Sometimes there would be days when England would have nightmares. Sometimes he went weeks without them, others years. It was never a constant thing.

At a certain point-and he couldn't remember when it was, now—he had taken someone's advice and written them down. He had a book; it was a small, leather-bound journal with yellow pages and creases in the paper. The thing was small enough to fit into a pocket, no thicker than the average man's wallet. For some reason, he never left home without it tucked into the inside pocket of his coat. England really didn't think that it made much sense. Half of the time, he didn't even have a pen with him.

Curiously enough, he never read it.

There would be days when he would pick it up and leaf through the book, fast enough that he couldn't read the words but could see every ink blot and tea stain that marred its pages. If he was to be totally honest with himself, he had no idea what was written inside. His trembling hands may have been the ones to write the words, but his mind seemed to have buried the memories a long time ago. So the book stayed mysterious. Unopened. Almost sacred. There was a part of England that was afraid of the thing.

But one thing stayed constant in the book. In the right hand corner of each marked-up page, there was a date scrawled in loose script. And England could swear on his very life that each and every time that he had picked up a pen and put it to the pages there had been thunder. Rolling thunder that sounded like waves crashing against cragged cliffs in the midst of a storm. Roaring in his ears and reducing him to a shell of empty emotion until the storm moved on and the thunder had died overhead. And when the danger did pass and he was alone again, he would wrap his arms around himself and the tears would flow because he remembered.

And he would thank God that he was alone, so that the silent sobs and the words murmured into the darkness wouldn't be heard by anyone. So that he wouldn't be a burden.

It was so childish that he would almost laugh through his tears. Thunder. England himself had stayed awake many a night with America when he was younger, explaining the frightening sounds and singing away the tears with a lullaby about a father protecting his children through a storm.

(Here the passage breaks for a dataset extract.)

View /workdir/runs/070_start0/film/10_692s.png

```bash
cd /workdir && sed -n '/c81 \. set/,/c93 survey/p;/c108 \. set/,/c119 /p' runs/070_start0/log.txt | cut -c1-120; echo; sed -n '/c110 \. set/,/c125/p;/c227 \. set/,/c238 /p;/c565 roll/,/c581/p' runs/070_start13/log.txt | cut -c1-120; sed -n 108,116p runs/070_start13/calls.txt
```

He still remembered the words. Some nights he wondered whether they were scribbled somewhere within the pages of the notebook, the overflow of his heart onto the sheets in his moments of weakness and fear and vulnerability. But he never checked. No simple lullaby could sing away the tears now.

There was a part of him that was afraid to; afraid that whatever was in the book would suddenly bring the weight of the world crashing down on his shoulders once more. Afraid that somehow, by reading the looped script that had painted its way shakily across the pages, it would be those years again and the world would fall away around him into destruction and the screams of his people as they ran.

He hasn't written in the book for quite some time now. But it is always there, always constant. In a way, it's almost comforting.

Thunder.

England never could forget how much it sounded like the Blitz.